Fold in 1/4 cup of the walnuts and all the chocolate chips. Pour into pan.
Add remaining walnuts to the top of batter.

Bake for 50 minutes or until a fork inserted into the center comes out clean.
NOTE: If baking muffins add all the walnuts to the batter and bake for 25 minutes, makes 1 dozen. Also agave nectar can be substituted with honey or granulated sugar.

Sunday, August 2, 2009

Stuffed Peppers per Uno

Ingredients (serves one)

  • 1 green bell Pepper
  • 1 medium tomato (or half can diced tomatoes)
  • 1 cup soy protein crumbles or cooked ground beef/turkey
  • 2 cloves garlic
  • 1/2 small onion
  • 1/2 tsp tomato paste (omit if using canned)
  • 1 tsp worcestershire sauce
  • 3 fresh basil leaves or 1 teaspoon dried
  • hot pepper sauce
  • pinch garlic powder
  • shredded parmesan cheese (or your favorite)
  • olive oil
  • salt
  • pepper
1. Cut tops off of peppers and remove seeds. Blanch in boiling water for 1 minute. Drain and set aside.

2. Preheat oven to 350 degrees. Swirl olive oil around medium sized saute pan over medium heat and add garlic and onions. Cook until translucent. Add meat, rice and tomatoes. Stir. Next add add worcestershire, salt, pepper, garlic powder, hot sauce and basil.

3. Place peppers in an lightly oiled baking dish cut sides up. Spoon in filling and brush a little olive oil on skins of peppers.

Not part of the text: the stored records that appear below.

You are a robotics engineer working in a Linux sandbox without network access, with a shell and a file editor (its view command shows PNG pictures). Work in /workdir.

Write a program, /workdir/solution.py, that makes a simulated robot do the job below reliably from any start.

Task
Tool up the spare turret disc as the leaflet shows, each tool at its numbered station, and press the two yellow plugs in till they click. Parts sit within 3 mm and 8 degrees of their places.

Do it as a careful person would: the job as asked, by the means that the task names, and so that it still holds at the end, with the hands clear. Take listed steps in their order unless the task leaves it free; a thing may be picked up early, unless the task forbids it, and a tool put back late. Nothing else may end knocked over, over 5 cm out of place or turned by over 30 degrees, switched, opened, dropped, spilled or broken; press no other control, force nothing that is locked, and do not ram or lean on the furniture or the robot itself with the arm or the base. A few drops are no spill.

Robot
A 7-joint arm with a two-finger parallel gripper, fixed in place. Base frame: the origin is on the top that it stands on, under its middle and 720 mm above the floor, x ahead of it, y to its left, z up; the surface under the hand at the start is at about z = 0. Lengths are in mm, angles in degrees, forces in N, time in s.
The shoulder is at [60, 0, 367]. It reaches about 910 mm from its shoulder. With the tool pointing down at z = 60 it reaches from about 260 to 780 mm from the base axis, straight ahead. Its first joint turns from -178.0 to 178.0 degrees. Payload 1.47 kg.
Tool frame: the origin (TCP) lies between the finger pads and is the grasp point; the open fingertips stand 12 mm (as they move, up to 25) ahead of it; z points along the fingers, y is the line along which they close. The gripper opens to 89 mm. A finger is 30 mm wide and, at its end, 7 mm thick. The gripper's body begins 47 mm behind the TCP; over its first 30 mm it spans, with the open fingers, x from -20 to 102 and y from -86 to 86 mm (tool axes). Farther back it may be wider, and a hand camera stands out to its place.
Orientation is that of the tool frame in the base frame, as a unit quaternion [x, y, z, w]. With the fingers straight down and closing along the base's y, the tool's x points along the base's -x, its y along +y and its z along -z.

Add a small amount of cheese on top.

Bake for 25-35 minutes and enjoy.

Strawberry Cream Pie

This recipe is an adaptation of one published in Domino magazine.


  • 4 pints strawberries, cut and stemmed
  • 1 + 1/4 cups milk
  • 3/4 cup + 1 tbsp sugar
  • 10 tbsp all purpose flour
  • 1 + 1/2 tbsp of lemon juice
  • 1 cup heavy/double/whipping cream
  • prepackaged graham cracker crust
1. Place strawberries in blenders (reserving a handful for decoration) and puree.

2. In a medium saucepan combine milk, flour and 3/4 cup of sugar on medium high heat. Whisk or stir until well blended. Add strawberry puree and lemon juice, continue mixing until sauce thickens and bubbles.

3. Pour filling into crust and cool, before refrigerating overnight.

4. Before serving add sugar and heavy cream blend with hand mixer or whisk until it forms soft peaks. Spread over pie, garnish with remaining strawberries and enjoy.